I’m told that no-one knows yet, that there is more under the islands’ turf than archeologists could realistically upheave all at once.

But it’s something? I persist.

Something, yes, probably. The assent is offered wearily, as though I might have seen enough by now to exercise more patience.

“Here between the land and sky it is like a shore. And as the seashore smells of seaweed, so this shore smells of uncounted time. The uncounted time is heavy with a sense of loss.”

John Berger was writing of the Highlands, the loss in reference to of the Clearances, but the shore of uncounted time lying between land and sky seems distinctly Orcadian.

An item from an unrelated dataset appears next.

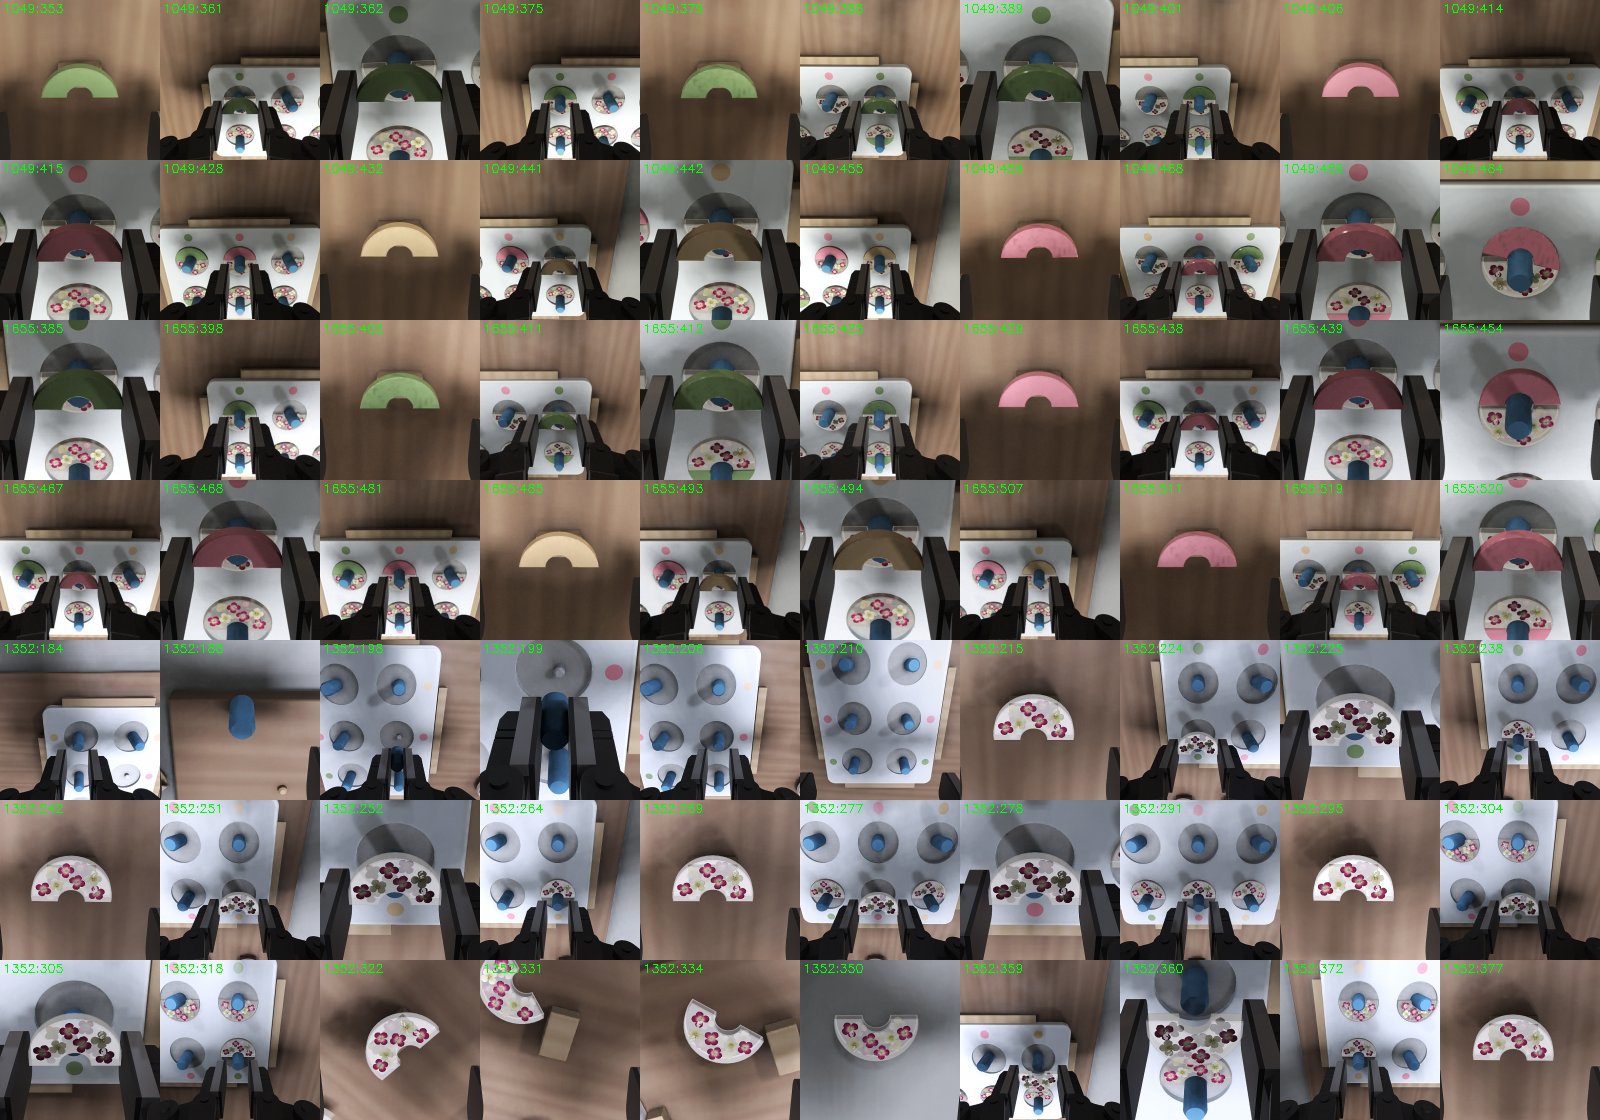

Nine months before visiting Orkney, I dreamed of the Yesnaby cliffs. There wasn’t much to the dream, mostly aftertaste; the narcotising sense of smallness in the face of natural magnitude. But it seemed imperative to get to those sawtooth, sandstone cliffs, to walk the land’s edge until the cliffscape matches my dream of it.

I don’t see the images until months afterward, processing the film in my Oakland kitchen. Around the same time I look up Cursiter’s paintings and find the same dramatic points of perspective echoed in my negatives. This should come as little surprise, for the sea says, This! and the land’s edge offers only so many foot-friendly vantage points. (Is this so very different to my brother and I coming back from separate trips to San Francisco with identical pictures of Lomond Street?)

And the dream itself, that brief flash of it, must have been informed by an image I saw at some point, though I cannot recall where.

The film runs over itself.

When the images of the Ring of Brodgar emerge, I narrow in on the names etched into the stones. I run a search out the name J Isbister, and find the first British civilian casualty of World War Two, an Orkneyman killed by a Luftwaffe bomb in his doorway in 1940.

Whisky engenders a long view. Wine might be decent in a year or so; whisky is rarely worth looking at until it waits out at least a decade in the cask. Both Scapa and Highland Park stress a kind of custodianship to the distilleries and their immediate surrounds, to the methodology of production, and to the identity of the signature expression of their malts.

“How old’s the peat?” asks Pat Retson. “It’s nearly as old as Skara Brae. By comparison, 200 years isn’t long.”

Richard Clark is adamant that however the light might get in, whisky has to be a scientific process. “If you always do as you’ve always done, you’ll always get what you’ve always got.”